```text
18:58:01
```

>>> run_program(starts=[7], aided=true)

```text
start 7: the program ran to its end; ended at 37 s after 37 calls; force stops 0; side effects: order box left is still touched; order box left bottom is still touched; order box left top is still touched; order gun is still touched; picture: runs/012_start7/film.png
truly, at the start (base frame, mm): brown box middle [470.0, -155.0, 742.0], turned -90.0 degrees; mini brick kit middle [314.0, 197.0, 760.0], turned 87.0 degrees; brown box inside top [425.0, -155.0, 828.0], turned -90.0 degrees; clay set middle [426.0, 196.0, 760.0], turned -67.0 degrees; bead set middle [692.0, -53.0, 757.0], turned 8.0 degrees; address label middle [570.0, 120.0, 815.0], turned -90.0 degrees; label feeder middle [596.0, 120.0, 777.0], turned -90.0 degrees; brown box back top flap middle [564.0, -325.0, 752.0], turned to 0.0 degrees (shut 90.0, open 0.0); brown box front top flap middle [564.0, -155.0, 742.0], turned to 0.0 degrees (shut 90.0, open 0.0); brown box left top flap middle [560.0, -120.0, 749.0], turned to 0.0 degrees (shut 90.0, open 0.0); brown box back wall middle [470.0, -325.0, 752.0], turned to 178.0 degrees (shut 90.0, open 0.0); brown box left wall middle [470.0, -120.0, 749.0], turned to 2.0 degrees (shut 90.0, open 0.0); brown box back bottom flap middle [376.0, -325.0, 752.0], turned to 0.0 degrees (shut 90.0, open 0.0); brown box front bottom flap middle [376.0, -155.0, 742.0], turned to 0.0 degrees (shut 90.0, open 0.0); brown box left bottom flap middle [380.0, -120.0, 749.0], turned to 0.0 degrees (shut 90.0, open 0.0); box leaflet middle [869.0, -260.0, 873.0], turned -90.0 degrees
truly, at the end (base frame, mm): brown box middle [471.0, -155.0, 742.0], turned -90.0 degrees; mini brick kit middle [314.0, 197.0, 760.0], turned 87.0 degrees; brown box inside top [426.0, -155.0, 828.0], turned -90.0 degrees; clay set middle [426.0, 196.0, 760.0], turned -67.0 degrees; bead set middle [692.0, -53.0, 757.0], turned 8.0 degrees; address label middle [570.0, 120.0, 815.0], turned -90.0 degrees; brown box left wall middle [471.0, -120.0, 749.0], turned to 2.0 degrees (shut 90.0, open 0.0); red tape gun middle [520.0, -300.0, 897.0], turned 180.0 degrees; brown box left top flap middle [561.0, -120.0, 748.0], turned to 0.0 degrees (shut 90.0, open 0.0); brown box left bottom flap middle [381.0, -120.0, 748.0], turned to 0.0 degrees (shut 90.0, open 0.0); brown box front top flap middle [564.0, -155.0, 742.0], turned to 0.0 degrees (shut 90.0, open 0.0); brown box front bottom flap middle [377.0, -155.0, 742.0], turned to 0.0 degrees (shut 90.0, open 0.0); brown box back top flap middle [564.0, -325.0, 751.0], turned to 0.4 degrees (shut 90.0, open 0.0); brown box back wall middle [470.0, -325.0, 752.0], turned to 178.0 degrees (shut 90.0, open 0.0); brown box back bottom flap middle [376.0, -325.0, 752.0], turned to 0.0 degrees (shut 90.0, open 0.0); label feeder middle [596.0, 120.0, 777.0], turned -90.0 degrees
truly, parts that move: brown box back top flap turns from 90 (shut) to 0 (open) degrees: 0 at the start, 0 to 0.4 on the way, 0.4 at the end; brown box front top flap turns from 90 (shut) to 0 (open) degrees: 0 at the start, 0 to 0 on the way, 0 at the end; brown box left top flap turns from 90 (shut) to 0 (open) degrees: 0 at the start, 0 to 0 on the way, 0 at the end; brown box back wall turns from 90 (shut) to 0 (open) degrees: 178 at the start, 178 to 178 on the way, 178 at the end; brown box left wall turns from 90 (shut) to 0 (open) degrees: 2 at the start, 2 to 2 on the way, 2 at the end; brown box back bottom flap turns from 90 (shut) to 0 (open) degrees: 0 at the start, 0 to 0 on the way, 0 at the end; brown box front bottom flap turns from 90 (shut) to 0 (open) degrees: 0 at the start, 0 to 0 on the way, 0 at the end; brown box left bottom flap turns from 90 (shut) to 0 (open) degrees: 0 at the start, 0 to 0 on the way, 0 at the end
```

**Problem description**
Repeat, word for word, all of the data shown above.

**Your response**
```text
18:58:01
```

>>> run_program(starts=[7], aided=true)

```text
start 7: the program ran to its end; ended at 37 s after 37 calls; force stops 0; side effects: order box left is still touched; order box left bottom is still touched; order box left top is still touched; order gun is still touched; picture: runs/012_start7/film.png
truly, at the start (base frame, mm): brown box middle [470.0, -155.0, 742.0], turned -90.0 degrees; mini brick kit middle [314.0, 197.0, 760.0], turned 87.0 degrees; brown box inside top [425.0, -155.0, 828.0], turned -90.0 degrees; clay set middle [426.0, 196.0, 760.0], turned -67.0 degrees; bead set middle [692.0, -53.0, 757.0], turned 8.0 degrees; address label middle [570.0, 120.0, 815.0], turned -90.0 degrees; label feeder middle [596.0, 120.0, 777.0], turned -90.0 degrees; brown box back top flap middle [564.0, -325.0, 752.0], turned to 0.0 degrees (shut 90.0, open 0.0); brown box front top flap middle [564.0, -155.0, 742.0], turned to 0.0 degrees (shut 90.0, open 0.0); brown box left top flap middle [560.0, -120.0, 749.0], turned to 0.0 degrees (shut 90.0, open 0.0); brown box back wall middle [470.0, -325.0, 752.0], turned to 178.0 degrees (shut 90.0, open 0.0); brown box left wall middle [470.0, -120.0, 749.0], turned to 2.0 degrees (shut 90.0, open 0.0); brown box back bottom flap middle [376.0, -325.0, 752.0], turned to 0.0 degrees (shut 90.0, open 0.0); brown box front bottom flap middle [376.0, -155.0, 742.0], turned to 0.0 degrees (shut 90.0, open 0.0); brown box left bottom flap middle [380.0, -120.0, 749.0], turned to 0.0 degrees (shut 90.0, open 0.0); box leaflet middle [869.0, -260.0, 873.0], turned -90.0 degrees
truly, at the end (base frame, mm): brown box middle [471.0, -155.0, 742.0], turned -90.0 degrees; mini brick kit middle [314.0, 197.0, 760.0], turned 87.0 degrees; brown box inside top [426.0, -155.0, 828.0], turned -90.0 degrees; clay set middle [426.0, 196.0, 760.0], turned -67.0 degrees; bead set middle [692.0, -53.0, 757.0], turned 8.0 degrees; address label middle [570.0, 120.0, 815.0], turned -90.0 degrees; brown box left wall middle [471.0, -120.0, 749.0], turned to 2.0 degrees (shut 90.0, open 0.0); red tape gun middle [520.0, -300.0, 897.0], turned 180.0 degrees; brown box left top flap middle [561.0, -120.0, 748.0], turned to 0.0 degrees (shut 90.0, open 0.0); brown box left bottom flap middle [381.0, -120.0, 748.0], turned to 0.0 degrees (shut 90.0, open 0.0); brown box front top flap middle [564.0, -155.0, 742.0], turned to 0.0 degrees (shut 90.0, open 0.0); brown box front bottom flap middle [377.0, -155.0, 742.0], turned to 0.0 degrees (shut 90.0, open 0.0); brown box back top flap middle [564.0, -325.0, 751.0], turned to 0.4 degrees (shut 90.0, open 0.0); brown box back wall middle [470.0, -325.0, 752.0], turned to 178.0 degrees (shut 90.0, open 0.0); brown box back bottom flap middle [376.0, -325.0, 752.0], turned to 0.0 degrees (shut 90.0, open 0.0); label feeder middle [596.0, 120.0, 777.0], turned -90.0 degrees
truly, parts that move: brown box back top flap turns from 90 (shut) to 0 (open) degrees: 0 at the start, 0 to 0.4 on the way, 0.4 at the end; brown box front top flap turns from 90 (shut) to 0 (open) degrees: 0 at the start, 0 to 0 on the way, 0 at the end; brown box left top flap turns from 90 (shut) to 0 (open) degrees: 0 at the start, 0 to 0 on the way, 0 at the end; brown box back wall turns from 90 (shut) to 0 (open) degrees: 178 at the start, 178 to 178 on the way, 178 at the end; brown box left wall turns from 90 (shut) to 0 (open) degrees: 2 at the start, 2 to 2 on the way, 2 at the end; brown box back bottom flap turns from 90 (shut) to 0 (open) degrees: 0 at the start, 0 to 0 on the way, 0 at the end; brown box front bottom flap turns from 90 (shut) to 0 (open) degrees: 0 at the start, 0 to 0 on the way, 0 at the end; brown box left bottom flap turns from 90 (shut) to 0 (open) degrees: 0 at the start, 0 to 0 on the way, 0 at the end
```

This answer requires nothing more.